Cette petite musique néolibérale qui s’impose

par Laurent Herblay
samedi 13 septembre 2014

Il fallait vraiment écouter l’interview de Christian Noyer sur Europe 1 jeudi matin. On y trouvait un condensé de toutes les idées préconçues néolibérales, défendues avec le sérieux donné par le statut de gouverneur de la Banque de France. Un discours malheureusement dans le vent.

Austérité, recul de l’Etat et compétitivité
 
La lecture de la crise actuelle par le gouverneur de la Banque de France est d’une simplicité biblique. Notre pays pêcherait par le poids de ses taxes et impôts, qui pénaliserait sa compétitivité. Il a également appelé à réduire le déficit budgétaire en « coupant hardiment dans les dépenses  ». Même s’il ne l’a pas cité, on devinait derrière tout son discours une forme de fascination pour le modèle allemand. Mais cette fascination semble avoir également provoqué un arrêt du cerveau. En effet, couper vigoureusement dans les dépenses publiques ne ferait que plonger le pays dans une récession violente, comme on l’a vu à Madrid ou Athènes (avec plus de 25% de chômeurs), comme même le FMI le reconnaît.
 
La course à la compétitivité est également absurde dans un monde où il est possible de trouver des salariés que l’on paie 100 euros par mois en Europe de l’Est, en Afrique du Nord ou en Asie. Jusqu’où faudrait-il baisser les salaires et la protection sociale pour être enfin considéré comme compétitif dans ce monde mondialisé qu’il ne remet pas en question ? Naturellement, Christian Noyer n’a donné aucune preuve qui démontrerait que l’Etat français dépenserait tant que cela. Manque de chance : nous manquons de professeurs dans le primaire et ils sont moins payés que la moyenne de l’OCDE… Il est malheureux que Jean-Pierre Elkabbach n’ait pas cherché à remettre en question ses propos.
 
Le néolibéralisme gagne une bataille ?

En janvier 2009, dans un exercice de politique fiction, j’anticipais une sortie de crise illusoire où les idées alternatives seraient malheureusement défaites par une lecture néolibérale de la crise, avant qu’un nouveau grand choc financier, déclenché par un défaut de l’Italie (alors anticipé fin 2016), ne déclenche une nouvelle crise qui permette enfin aux alternatifs d’être mis au pouvoir. Malheureusement, j’ai peur que sur ce point-là, mon anticipation ne soit en train de se réaliser (je suis loin d’avoir tout bien anticipé, ma perspicacité d’alors semblant bien plus économique que politique). Je commence à croire que nous avons perdu la bataille des idées suite à la crise de 2008, malgré l’émergence d’auteurs alternatifs.
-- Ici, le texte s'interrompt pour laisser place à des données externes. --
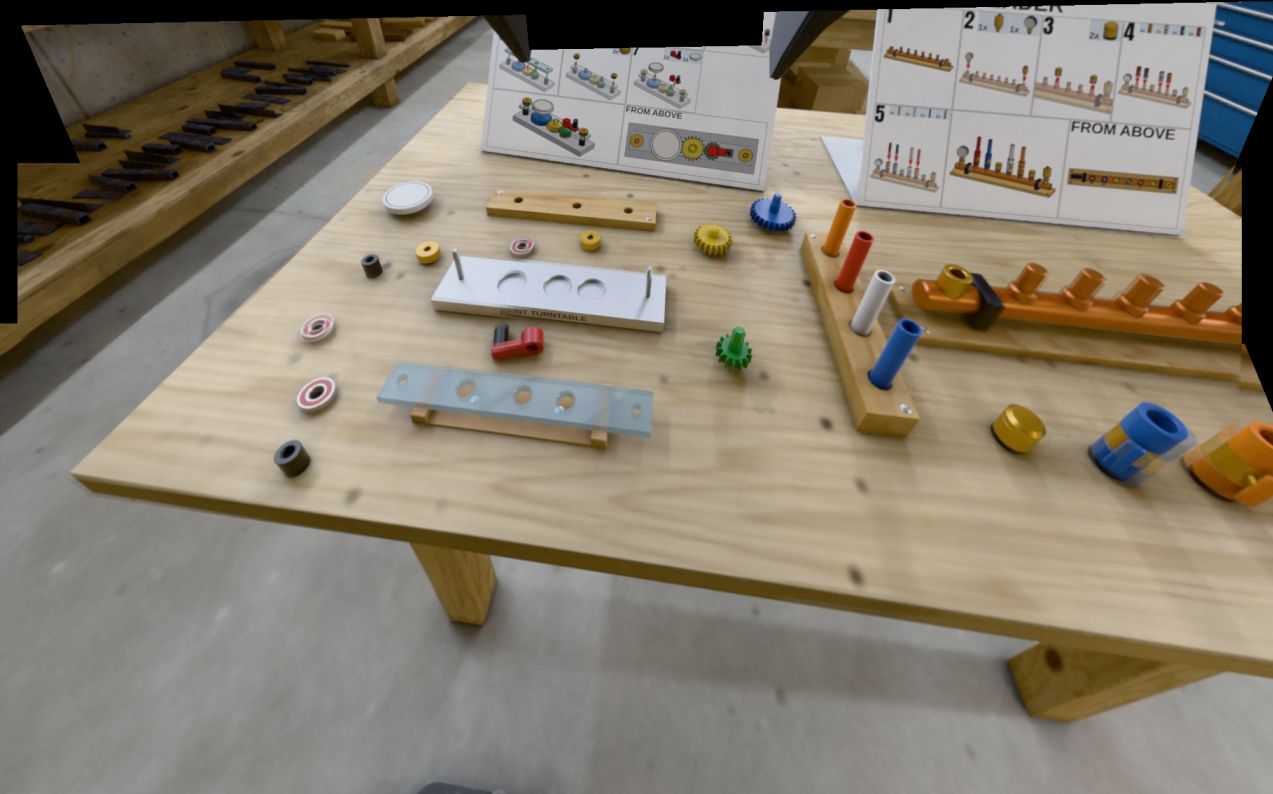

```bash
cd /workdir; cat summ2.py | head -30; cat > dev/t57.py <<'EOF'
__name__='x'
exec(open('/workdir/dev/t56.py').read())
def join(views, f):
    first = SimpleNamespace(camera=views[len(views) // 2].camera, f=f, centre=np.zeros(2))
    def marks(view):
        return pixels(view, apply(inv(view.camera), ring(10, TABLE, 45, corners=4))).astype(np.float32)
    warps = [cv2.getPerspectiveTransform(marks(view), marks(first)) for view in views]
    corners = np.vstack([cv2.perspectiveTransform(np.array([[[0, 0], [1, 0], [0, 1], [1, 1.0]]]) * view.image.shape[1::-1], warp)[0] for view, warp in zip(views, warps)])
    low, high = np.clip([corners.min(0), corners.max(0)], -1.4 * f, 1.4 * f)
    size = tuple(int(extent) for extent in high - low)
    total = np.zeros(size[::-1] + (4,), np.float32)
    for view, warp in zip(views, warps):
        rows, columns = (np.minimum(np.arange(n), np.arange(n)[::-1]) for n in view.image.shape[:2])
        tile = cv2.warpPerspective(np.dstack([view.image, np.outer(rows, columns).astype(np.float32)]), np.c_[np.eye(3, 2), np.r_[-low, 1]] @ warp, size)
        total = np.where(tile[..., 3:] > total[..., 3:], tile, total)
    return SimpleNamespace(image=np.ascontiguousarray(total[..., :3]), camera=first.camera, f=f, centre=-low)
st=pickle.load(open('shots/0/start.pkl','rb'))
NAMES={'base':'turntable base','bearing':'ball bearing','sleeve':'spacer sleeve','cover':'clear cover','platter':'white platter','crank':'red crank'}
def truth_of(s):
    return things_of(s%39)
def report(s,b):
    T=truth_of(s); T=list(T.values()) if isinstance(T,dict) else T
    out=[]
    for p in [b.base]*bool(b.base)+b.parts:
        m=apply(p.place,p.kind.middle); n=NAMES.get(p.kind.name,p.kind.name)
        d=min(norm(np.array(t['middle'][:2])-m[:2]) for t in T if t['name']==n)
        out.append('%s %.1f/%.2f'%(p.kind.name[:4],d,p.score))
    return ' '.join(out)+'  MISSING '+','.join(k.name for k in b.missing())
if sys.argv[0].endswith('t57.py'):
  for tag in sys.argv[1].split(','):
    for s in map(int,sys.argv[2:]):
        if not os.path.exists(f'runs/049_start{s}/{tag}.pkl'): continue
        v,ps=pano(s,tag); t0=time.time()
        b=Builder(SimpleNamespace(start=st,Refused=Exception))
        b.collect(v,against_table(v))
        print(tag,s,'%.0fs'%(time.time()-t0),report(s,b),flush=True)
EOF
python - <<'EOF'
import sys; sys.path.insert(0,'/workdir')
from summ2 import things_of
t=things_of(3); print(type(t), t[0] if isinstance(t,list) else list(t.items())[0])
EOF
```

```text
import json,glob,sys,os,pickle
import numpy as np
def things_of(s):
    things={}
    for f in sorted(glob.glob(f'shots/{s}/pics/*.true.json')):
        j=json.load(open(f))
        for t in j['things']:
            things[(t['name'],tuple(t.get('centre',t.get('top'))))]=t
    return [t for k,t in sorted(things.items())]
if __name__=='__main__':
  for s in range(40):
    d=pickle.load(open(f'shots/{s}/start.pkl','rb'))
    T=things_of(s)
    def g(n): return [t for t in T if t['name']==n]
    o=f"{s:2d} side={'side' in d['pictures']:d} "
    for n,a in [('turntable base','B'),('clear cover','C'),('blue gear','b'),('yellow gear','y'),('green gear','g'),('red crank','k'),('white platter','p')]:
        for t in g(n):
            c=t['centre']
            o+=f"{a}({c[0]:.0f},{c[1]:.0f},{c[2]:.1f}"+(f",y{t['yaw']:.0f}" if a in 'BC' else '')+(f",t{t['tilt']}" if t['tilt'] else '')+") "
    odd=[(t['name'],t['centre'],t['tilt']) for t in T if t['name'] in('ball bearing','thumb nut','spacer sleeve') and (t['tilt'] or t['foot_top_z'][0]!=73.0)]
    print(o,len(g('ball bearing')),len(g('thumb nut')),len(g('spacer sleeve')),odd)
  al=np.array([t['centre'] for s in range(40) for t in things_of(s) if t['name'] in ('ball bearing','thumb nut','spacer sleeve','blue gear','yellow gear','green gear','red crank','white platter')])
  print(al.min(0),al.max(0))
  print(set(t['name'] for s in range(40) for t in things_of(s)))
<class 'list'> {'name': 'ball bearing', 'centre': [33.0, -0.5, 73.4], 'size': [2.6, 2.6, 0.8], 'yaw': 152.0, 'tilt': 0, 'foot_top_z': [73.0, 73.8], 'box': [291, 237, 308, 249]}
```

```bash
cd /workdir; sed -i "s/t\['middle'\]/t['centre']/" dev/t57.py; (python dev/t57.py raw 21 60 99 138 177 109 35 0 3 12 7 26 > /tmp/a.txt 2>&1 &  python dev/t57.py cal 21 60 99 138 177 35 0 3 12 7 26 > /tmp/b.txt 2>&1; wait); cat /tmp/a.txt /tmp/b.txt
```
Car la lecture néolibérale, même si je la combats, bénéficie de deux forces. D’abord, elle peut s’appuyer sur des exemples concrets qui servent superficiellement son récit : l’Allemagne, ses excédents commerciaux et budgétaires, son faible chômage, trop de gens oubliant que son modèle n’est pas réplicable et comporte des zones d’ombre  ; les différents parasites fiscaux ; et encore le différentiel de conjoncture entre la zone euro et la Grande-Bretagne ou les Etats-Unis. Bien sûr, quand on creuse, il est facile de démonter ces exemples, mais il faut reconnaître qu’ils fournissent une matière première utile aux néolibéraux. Et ce d’autant plus que la narration néolibérale est appuyée par une grande majorité des médias.
 
Bien sûr, il n’y a pas qu’Europe 1 mais tant de médias servent, consciemment ou non, la lecture néolibérale de la crise qu’il me semble que, malheureusement, nous perdons, à date, la bataille des idées. Mais il faut continuer le combat car le soufflé néolibéral finira par se dégonfler, comme les bulles qu’il engendre.